Il Cile si conferma il Paese dei paradossi. In pochi anni il Paese è passato dalla rivolta anti-neoliberale all’egemonia politica e culturale di una destra che non si fa scrupoli a rilanciare il pinochetismo che alcuni, troppo ottimisticamente, davano per finito. Ad oggi, i repubblicani non sono un partito con una vocazione di governo, né con una vocazione per la Costituzione, né a favore dello status quo che criticano; sono un partito identitario. L’ultimo paradosso in ordine di tempo, e forse il più clamoroso, è che  il partito più votato in questa occasione, è quello che non voleva cambiare una virgola di quella di Pinochet, né tantomeno redigerne una nuova.

Alcune ragioni del voto

Non esiste una spiegazione unica a fenomeni complessi, multi-fattoriali. Provo a spiegarmi.

Il Cile ha vissuto più di 30 anni di una “democrazia” limitata e sotto tutela, di montagne russe di un’economia che ha ridotto la povertà, ma non ha certo attaccato a fondo le disuguaglianze, di promesse non mantenute verso il ceto medio indebitato e “aspirazionale” di raggiungere il paradiso dell’inclusione sociale, di sfacciati abusi imprenditoriali: sono alcuni degli elementi che fanno in modo che, a partire dall’ottobre 2019, ceto medio e parte delle classi subalterne siano protagonisti della “rivolta sociale”. Nel “paradiso del consumo”, è anche una rivolta di consumatori indebitati per garantire la sopravvivenza quotidiana, l’educazione ai figli, la salute, per pagarsi le pensioni….
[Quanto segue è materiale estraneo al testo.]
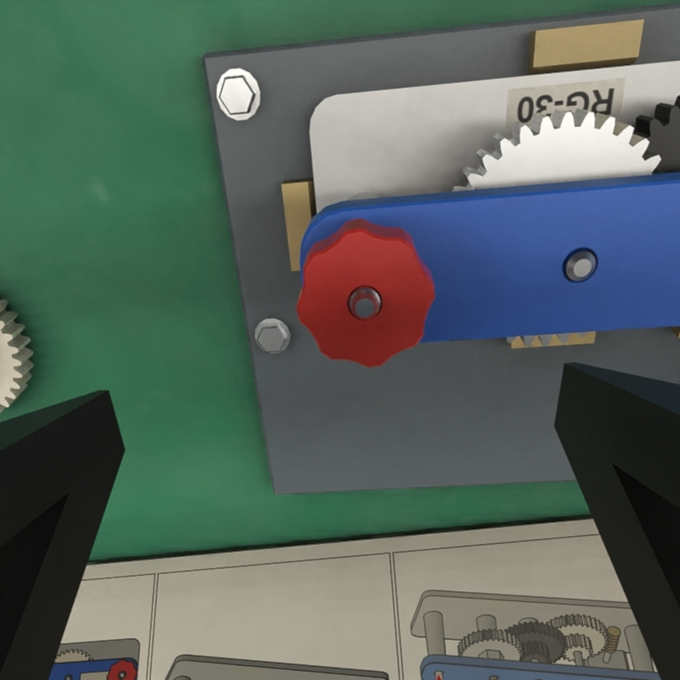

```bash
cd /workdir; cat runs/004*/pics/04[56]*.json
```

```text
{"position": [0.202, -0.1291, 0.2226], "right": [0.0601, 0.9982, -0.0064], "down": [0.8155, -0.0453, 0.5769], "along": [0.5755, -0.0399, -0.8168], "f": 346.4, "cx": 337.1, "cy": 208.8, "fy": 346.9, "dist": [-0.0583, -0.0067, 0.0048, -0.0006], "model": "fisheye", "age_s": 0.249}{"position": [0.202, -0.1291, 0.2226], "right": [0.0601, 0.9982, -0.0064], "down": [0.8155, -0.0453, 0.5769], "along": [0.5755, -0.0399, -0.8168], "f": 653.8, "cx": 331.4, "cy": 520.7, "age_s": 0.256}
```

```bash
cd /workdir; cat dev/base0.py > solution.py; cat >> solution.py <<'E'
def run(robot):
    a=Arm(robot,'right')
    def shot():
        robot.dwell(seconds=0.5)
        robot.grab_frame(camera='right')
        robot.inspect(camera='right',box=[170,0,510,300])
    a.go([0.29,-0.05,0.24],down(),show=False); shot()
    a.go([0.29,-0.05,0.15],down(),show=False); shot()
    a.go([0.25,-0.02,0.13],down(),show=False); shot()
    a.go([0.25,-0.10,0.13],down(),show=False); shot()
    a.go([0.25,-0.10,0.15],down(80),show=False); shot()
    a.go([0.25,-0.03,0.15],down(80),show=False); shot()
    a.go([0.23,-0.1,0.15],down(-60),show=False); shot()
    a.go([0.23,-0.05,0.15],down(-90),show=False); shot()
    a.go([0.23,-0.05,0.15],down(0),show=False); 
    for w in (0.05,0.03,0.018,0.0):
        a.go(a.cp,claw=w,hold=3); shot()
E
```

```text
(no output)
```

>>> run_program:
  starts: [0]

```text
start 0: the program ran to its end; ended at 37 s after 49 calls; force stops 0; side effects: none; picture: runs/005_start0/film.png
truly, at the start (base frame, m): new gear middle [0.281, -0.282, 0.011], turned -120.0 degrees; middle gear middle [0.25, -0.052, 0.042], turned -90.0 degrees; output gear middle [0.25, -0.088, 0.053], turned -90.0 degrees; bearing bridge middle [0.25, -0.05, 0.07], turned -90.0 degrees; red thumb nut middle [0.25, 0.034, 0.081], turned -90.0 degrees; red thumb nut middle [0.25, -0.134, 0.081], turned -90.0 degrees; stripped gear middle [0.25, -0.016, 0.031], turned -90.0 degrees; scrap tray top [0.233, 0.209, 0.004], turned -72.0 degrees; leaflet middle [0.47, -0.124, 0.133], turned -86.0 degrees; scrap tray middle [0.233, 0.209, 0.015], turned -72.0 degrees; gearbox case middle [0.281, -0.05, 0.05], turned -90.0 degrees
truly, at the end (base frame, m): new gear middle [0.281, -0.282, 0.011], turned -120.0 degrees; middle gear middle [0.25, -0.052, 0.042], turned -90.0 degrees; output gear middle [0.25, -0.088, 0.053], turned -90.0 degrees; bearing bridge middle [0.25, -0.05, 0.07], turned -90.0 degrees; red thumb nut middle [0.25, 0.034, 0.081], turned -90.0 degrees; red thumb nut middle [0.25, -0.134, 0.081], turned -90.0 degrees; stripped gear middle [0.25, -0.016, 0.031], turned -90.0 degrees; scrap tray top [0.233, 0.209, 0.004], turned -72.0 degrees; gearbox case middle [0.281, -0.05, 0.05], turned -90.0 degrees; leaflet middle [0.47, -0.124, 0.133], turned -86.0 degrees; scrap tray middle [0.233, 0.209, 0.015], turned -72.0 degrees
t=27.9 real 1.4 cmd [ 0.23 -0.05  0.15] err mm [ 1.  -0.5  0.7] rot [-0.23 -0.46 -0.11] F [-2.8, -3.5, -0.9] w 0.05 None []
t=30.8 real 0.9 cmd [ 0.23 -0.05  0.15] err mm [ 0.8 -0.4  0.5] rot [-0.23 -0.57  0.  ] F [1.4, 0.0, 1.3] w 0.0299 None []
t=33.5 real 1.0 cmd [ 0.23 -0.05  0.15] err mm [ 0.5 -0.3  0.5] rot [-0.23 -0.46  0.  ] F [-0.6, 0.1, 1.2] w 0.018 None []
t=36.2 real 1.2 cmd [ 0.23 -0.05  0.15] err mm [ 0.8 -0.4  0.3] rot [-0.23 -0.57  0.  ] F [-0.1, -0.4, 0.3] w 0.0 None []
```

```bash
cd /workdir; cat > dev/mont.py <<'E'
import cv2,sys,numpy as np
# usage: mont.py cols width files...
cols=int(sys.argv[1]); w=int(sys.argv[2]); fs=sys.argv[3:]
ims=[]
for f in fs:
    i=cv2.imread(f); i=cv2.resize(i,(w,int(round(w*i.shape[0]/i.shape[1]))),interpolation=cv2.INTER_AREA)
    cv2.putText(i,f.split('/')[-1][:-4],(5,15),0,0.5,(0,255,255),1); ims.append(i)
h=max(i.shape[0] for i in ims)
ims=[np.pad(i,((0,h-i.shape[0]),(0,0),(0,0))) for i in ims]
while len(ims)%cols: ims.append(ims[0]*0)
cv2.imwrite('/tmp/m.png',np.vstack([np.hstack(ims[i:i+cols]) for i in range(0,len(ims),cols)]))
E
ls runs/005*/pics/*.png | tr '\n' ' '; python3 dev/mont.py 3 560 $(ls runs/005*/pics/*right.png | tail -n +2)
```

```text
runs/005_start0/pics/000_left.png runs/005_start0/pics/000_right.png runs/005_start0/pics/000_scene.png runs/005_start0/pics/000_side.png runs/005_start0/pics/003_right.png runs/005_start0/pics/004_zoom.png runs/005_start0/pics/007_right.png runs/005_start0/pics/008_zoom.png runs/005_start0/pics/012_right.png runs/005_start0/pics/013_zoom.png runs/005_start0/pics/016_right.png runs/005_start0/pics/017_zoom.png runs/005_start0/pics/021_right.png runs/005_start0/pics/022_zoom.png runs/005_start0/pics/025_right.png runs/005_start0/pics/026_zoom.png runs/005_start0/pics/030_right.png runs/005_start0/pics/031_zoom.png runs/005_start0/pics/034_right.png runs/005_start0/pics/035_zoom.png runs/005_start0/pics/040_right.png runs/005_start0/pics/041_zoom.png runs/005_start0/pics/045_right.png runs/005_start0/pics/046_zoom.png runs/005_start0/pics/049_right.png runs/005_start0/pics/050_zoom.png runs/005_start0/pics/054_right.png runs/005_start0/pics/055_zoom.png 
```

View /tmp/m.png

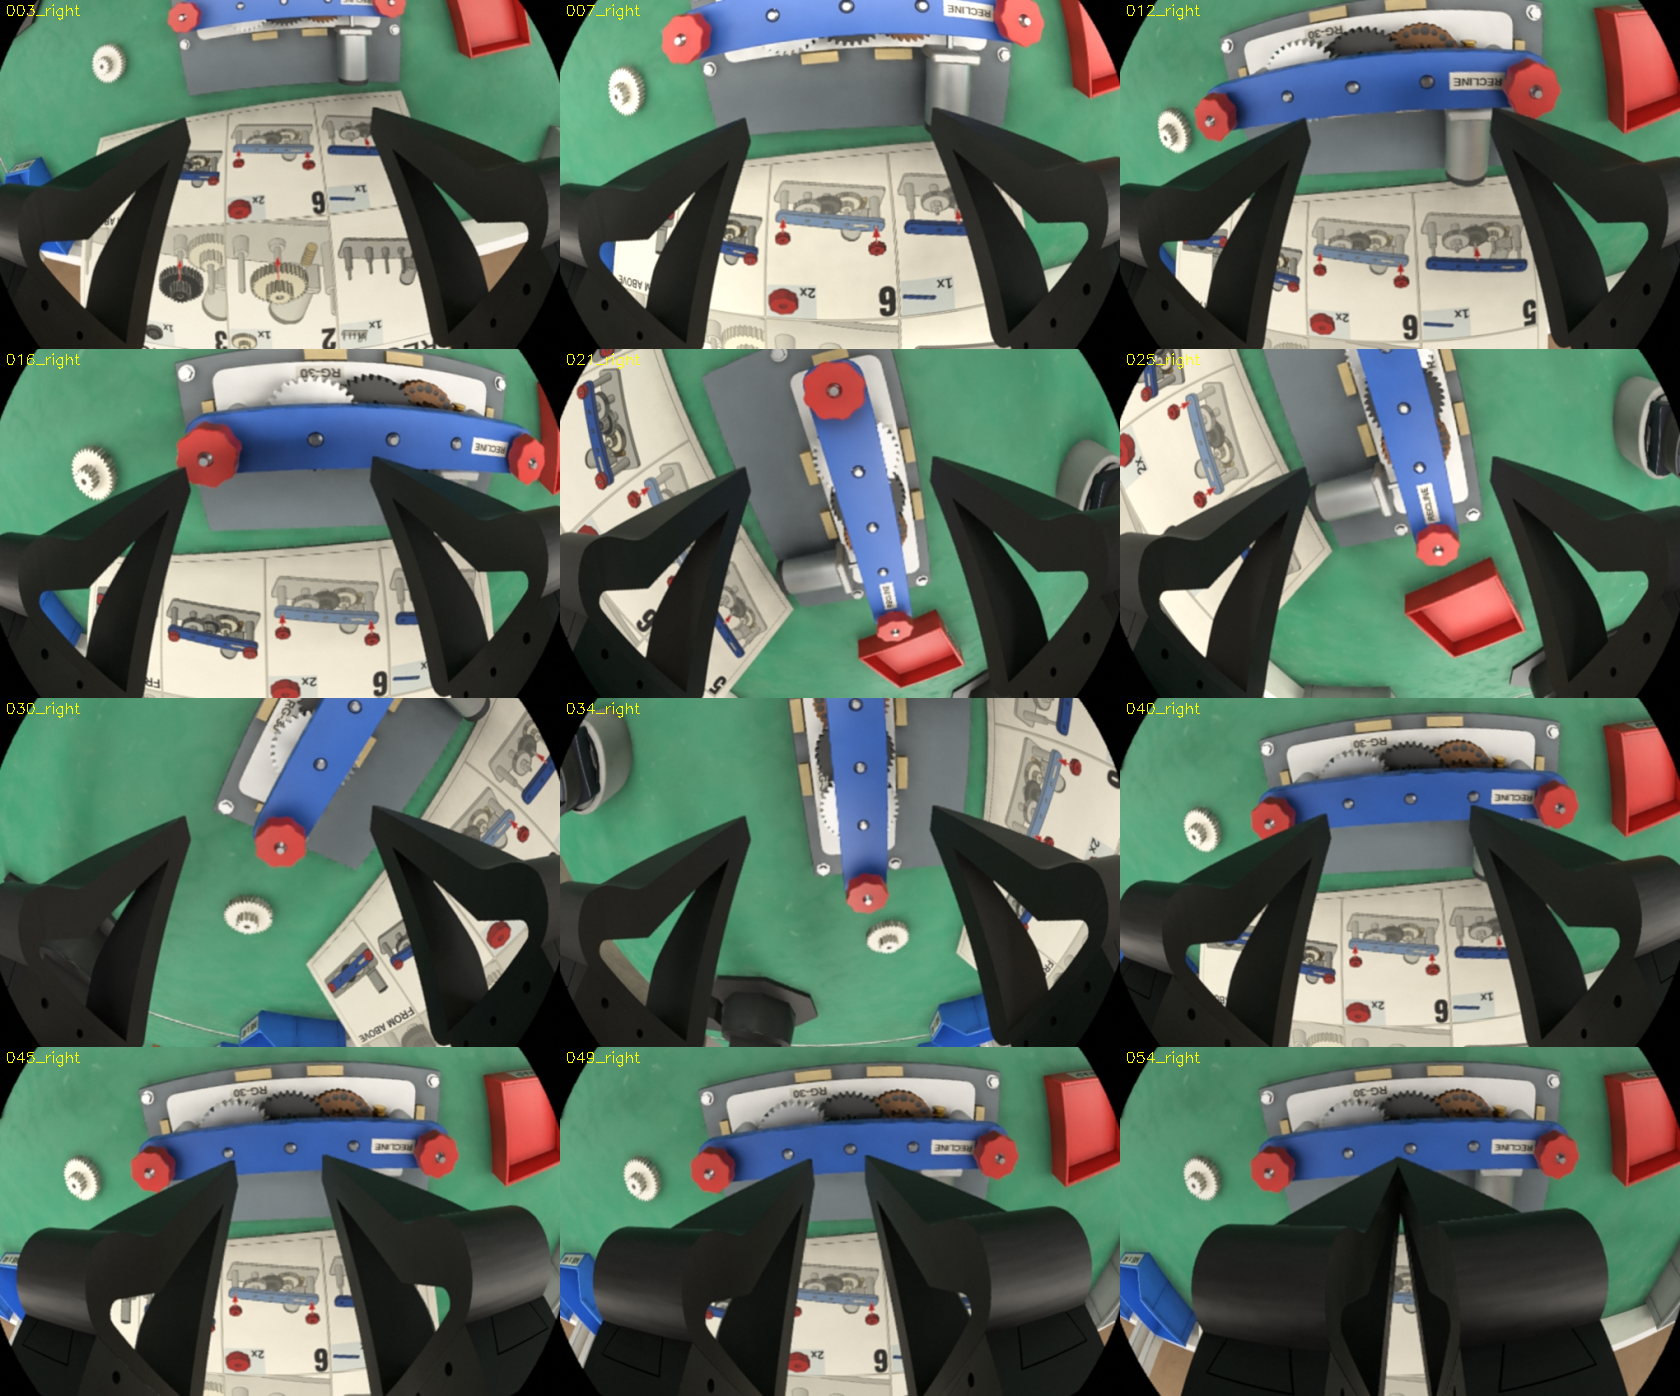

Quei protagonisti della rivolta sociale, che non hanno trovato risposte nel sistema politico, davano conto di una nuova struttura socio-economica, lontana da quella del XX° secolo. La vecchia classe operaia industriale è fortemente ridotta, così come lo stesso impiego pubblico dato che, grazie alla costituzione pinochetista, nella culla del neo-liberismo lo Stato è sussidiario al mercato. In Cile solo il 17% dei lavoratori è sindacalizzato, ed il settore privato si caratterizza per salari da fame, alti tassi di instabilità e di precariato. A ciò va aggiunto l’individualismo esasperato, la dura condizione femminile, le famiglie monoparentali, i professionisti di prima generazione, e un’articolazione molto diversa dal tradizionale ceto medio. Di fronte a questa frammentata mappa, la politica è incapace di comprendere e proporre, appare sorda e distante.

In un Paese con una brutale concentrazione mediatica, senza alcun contrappeso reale, è stato decisivo l’incessante bombardamento mediatico sulla “delinquenza dilagante”, con nuovi fenomeni criminali più violenti e crudeli, ed un record di omicidi nel nord del Cile. Il discorso della campagna elettorale è stato solo uno, semplice, uniforme, ripetuto ed efficace: mano dura contro la criminalità. La percezione di insicurezza è stato un fattore chiave del risultato. Inutile sottolineare come l’artiglieria mediatica sulla “delinquenza dilagante” vada sempre sottobraccio all’”invasione dei migranti”. Il Cile è stato per molto tempo un Paese di emigrazione, e solo da qualche anno vive il fenomeno massiccio dell’immigrazione, a cui non è assolutamente preparato. La conseguenza è una seria crisi in materia migratoria ed una crescente “guerra tra poveri”.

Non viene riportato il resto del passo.